Mrs Funnell saw to it that the men from the works were given a glass of spirits and the choice of some eatables in the dining room, and by two o’clock the whole business was over, and the house returned to normal. There was no need for a solicitor to be present for there was no will to read. Leonard Hammond had had nothing to leave except, as Lizzie was to discover, the evidence that he had tried to murder Henry.
It was when she had been going through his things in the bedroom on the day after his death that Lizzie found his suitcase in the bottom of the wardrobe. It was locked, and none of the keys she found in the room or those in his clothes, which had been returned from the hospital, would fit. She had taken a screwdriver and wrenched the case open, all the while feeling that she would find something in it. What she found was his dark grey suit, with bloodstains on the sleeves and down the front of the coat and one trouser leg. Evidently he hadn’t had time to dispose of the clothes before death had hit him unexpectedly. But the condition of the suit linked up with the washed soft cuff of his shirt that her mother had found so odd.
After the discovery, she had sat on the edge of the bed and questioned why he had done it; that he was willing to murder a man because he had been given a position he thought should be his. He had intended murder, and so it would have been if Henry hadn’t had suc
h a strong constitution and managed to get to the phone…
It was three days later that Lizzie found out her husband had another reason for wanting to murder Henry.
She had defiantly donned a brown mackintosh instead of her black coat. The weather had changed over the past two days and there was now intermittent rain.
In the hall, she saw her grandmother talking to Andrew. She was saying, ‘Well, it’s up to you now, Andrew,’ and the young fellow replied, ‘Yes, Mrs Funnell, I know that, and I won’t let you down.’

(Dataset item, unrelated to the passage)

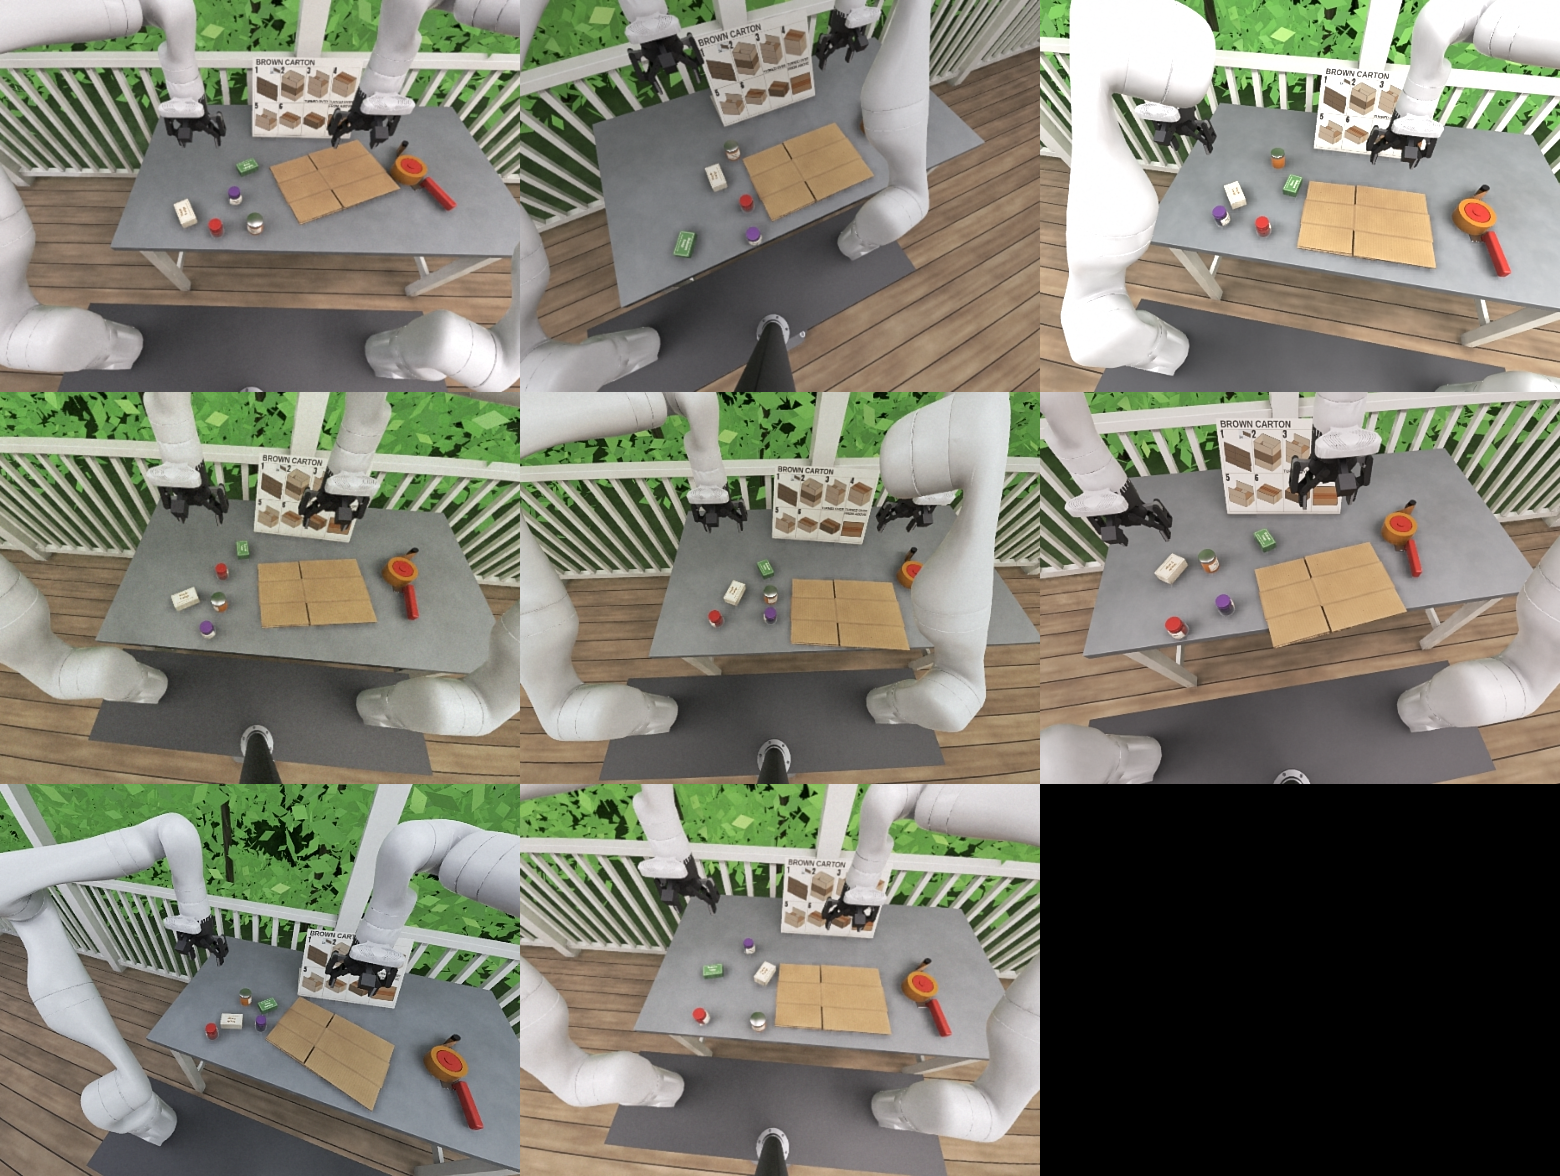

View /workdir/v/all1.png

In spite of the life she had experienced with Len and what he had aimed to do to Henry she felt a spurt of deep anger on his account. If only her grandmother had spoken to him like that from the beginning, how different things might have been. And there entered her mind a faint suspicion of her young son-in-law’s motives. Looking at him now, she thought he was too pleasant to be genuine. And what was more, why wasn’t he at work with the rest of the men?
Andrew smiled at her, nodded, then turned away. And her grandmother said, ‘Where are you off to? It’s raining.’
‘I know that.’
The old woman looked her up and down, saying now, ‘You’ve quickly shed your black.’
‘For God’s sake! Gran, don’t be a hypocrite.’
‘Lizzie! Lizzie! Now you be careful.’
‘Well, you are, you are. You loathed him. You’re glad he’s dead. And, oh yes, yes, yes’—her head was bobbing now—‘you’re not the only one. But to chide me because I’m not keeping in mourning to portray my loss is…well—’ She made a scornful motion with her hand, then opened the door, bringing forth the immediate reaction of, ‘May I ask where you’re off to?’ from her grandmother.
‘Yes, you may, Gran, I’m off to the hospital. And I may have news for you when I come back. But I don’t know what time that’ll be, so I’d keep awake.’